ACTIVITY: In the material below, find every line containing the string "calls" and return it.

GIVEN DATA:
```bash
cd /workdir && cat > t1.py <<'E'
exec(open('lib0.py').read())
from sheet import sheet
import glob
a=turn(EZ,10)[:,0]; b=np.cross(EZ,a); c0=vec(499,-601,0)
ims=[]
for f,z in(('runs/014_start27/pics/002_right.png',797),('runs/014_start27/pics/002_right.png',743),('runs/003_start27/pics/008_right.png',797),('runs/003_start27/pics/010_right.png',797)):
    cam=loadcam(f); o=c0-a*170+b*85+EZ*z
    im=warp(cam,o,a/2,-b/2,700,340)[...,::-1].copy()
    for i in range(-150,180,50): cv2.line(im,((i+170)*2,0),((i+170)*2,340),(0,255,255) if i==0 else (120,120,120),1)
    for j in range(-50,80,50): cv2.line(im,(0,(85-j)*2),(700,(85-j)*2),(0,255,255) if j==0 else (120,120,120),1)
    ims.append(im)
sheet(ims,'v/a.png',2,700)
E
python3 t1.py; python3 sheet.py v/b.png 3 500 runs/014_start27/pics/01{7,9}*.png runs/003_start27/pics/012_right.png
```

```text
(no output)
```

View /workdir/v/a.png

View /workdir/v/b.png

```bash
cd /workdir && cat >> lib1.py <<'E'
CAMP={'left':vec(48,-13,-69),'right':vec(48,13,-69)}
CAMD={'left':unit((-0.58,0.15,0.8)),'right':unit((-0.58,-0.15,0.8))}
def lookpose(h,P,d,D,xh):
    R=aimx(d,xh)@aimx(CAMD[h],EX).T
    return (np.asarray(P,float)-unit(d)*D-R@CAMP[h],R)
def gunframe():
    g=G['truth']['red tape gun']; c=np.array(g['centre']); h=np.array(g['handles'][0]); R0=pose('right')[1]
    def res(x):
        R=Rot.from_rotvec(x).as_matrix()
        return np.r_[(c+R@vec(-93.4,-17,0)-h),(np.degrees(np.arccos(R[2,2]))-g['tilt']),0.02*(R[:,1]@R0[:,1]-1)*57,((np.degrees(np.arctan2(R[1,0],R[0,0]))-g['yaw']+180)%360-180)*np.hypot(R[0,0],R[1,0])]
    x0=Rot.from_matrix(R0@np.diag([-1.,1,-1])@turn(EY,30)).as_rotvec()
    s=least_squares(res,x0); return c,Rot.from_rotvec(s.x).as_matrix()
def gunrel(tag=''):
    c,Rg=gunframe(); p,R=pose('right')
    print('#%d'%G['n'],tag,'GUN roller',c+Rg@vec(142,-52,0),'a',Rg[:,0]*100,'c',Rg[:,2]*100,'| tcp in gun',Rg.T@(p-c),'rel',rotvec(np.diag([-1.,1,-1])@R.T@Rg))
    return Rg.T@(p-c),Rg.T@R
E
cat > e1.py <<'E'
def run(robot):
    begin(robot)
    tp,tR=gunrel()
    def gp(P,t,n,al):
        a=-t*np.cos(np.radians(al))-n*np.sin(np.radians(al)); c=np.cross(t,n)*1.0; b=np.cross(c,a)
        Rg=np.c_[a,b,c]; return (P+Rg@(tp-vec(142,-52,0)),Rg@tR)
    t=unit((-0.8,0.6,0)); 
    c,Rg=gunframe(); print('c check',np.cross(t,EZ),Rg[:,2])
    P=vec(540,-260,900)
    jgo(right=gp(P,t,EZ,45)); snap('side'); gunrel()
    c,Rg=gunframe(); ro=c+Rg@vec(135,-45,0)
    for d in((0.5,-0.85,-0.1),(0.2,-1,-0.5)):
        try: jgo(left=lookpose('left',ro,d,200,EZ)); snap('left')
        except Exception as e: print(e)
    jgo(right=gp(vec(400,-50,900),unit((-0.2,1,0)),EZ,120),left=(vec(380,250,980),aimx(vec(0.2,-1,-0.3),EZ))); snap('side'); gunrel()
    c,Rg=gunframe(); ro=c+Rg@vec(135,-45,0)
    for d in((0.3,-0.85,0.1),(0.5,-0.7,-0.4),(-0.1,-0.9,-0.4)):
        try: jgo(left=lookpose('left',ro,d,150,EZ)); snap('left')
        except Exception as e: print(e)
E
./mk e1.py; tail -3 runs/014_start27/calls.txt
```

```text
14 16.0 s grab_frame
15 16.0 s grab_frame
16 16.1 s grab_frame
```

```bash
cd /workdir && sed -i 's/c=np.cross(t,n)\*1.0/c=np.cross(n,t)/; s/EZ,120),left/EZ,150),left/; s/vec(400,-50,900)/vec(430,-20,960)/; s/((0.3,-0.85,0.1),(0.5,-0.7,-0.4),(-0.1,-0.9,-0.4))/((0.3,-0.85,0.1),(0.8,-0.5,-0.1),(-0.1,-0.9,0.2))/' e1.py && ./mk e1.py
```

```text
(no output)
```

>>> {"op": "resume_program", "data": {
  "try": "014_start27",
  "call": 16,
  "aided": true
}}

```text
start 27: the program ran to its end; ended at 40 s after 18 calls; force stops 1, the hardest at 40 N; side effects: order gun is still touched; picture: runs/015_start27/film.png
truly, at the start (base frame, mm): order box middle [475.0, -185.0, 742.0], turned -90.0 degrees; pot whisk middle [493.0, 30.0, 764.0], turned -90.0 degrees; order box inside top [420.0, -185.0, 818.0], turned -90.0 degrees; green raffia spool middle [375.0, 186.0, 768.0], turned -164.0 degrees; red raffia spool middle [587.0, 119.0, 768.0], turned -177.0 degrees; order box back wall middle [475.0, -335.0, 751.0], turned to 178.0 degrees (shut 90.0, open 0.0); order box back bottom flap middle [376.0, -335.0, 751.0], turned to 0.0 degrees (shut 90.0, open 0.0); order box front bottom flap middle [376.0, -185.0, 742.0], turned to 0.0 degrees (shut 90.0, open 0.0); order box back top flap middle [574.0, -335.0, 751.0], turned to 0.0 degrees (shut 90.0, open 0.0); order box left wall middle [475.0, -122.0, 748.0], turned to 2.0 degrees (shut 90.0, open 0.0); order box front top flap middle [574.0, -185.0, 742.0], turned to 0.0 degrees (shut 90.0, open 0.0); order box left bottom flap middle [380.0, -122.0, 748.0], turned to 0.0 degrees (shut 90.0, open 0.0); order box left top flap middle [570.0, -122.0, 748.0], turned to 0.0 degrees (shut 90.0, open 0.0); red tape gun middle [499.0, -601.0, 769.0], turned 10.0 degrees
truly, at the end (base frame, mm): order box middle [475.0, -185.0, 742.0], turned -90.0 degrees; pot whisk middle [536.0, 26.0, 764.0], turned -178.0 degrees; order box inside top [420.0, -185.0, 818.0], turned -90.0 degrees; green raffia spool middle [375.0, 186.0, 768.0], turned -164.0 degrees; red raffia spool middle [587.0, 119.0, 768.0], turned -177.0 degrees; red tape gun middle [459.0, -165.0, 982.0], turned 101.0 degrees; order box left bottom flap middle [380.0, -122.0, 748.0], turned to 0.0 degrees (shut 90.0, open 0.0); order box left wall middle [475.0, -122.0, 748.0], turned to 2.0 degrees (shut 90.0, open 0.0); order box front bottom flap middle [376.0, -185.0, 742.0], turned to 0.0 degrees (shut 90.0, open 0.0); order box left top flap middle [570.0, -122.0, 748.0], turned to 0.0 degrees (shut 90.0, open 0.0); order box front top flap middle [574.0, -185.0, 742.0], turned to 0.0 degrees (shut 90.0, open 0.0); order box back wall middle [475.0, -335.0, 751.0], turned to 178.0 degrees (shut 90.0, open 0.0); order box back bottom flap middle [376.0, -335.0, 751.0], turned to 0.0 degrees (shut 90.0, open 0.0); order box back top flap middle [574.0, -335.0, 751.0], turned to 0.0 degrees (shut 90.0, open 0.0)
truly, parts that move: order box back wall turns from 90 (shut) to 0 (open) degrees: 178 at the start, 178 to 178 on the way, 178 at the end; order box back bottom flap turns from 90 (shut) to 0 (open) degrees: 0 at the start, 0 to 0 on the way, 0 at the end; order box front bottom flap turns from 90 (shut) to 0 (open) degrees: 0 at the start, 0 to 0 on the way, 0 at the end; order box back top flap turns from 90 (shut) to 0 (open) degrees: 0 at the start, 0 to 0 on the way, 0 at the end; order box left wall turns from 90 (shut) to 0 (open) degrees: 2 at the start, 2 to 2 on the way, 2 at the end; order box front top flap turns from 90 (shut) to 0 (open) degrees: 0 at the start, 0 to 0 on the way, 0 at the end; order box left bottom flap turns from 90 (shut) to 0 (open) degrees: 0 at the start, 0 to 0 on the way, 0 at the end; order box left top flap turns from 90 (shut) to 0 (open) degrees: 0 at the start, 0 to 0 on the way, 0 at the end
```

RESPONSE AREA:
./mk e1.py; tail -3 runs/014_start27/calls.txt
start 27: the program ran to its end; ended at 40 s after 18 calls; force stops 1, the hardest at 40 N; side effects: order gun is still touched; picture: runs/015_start27/film.png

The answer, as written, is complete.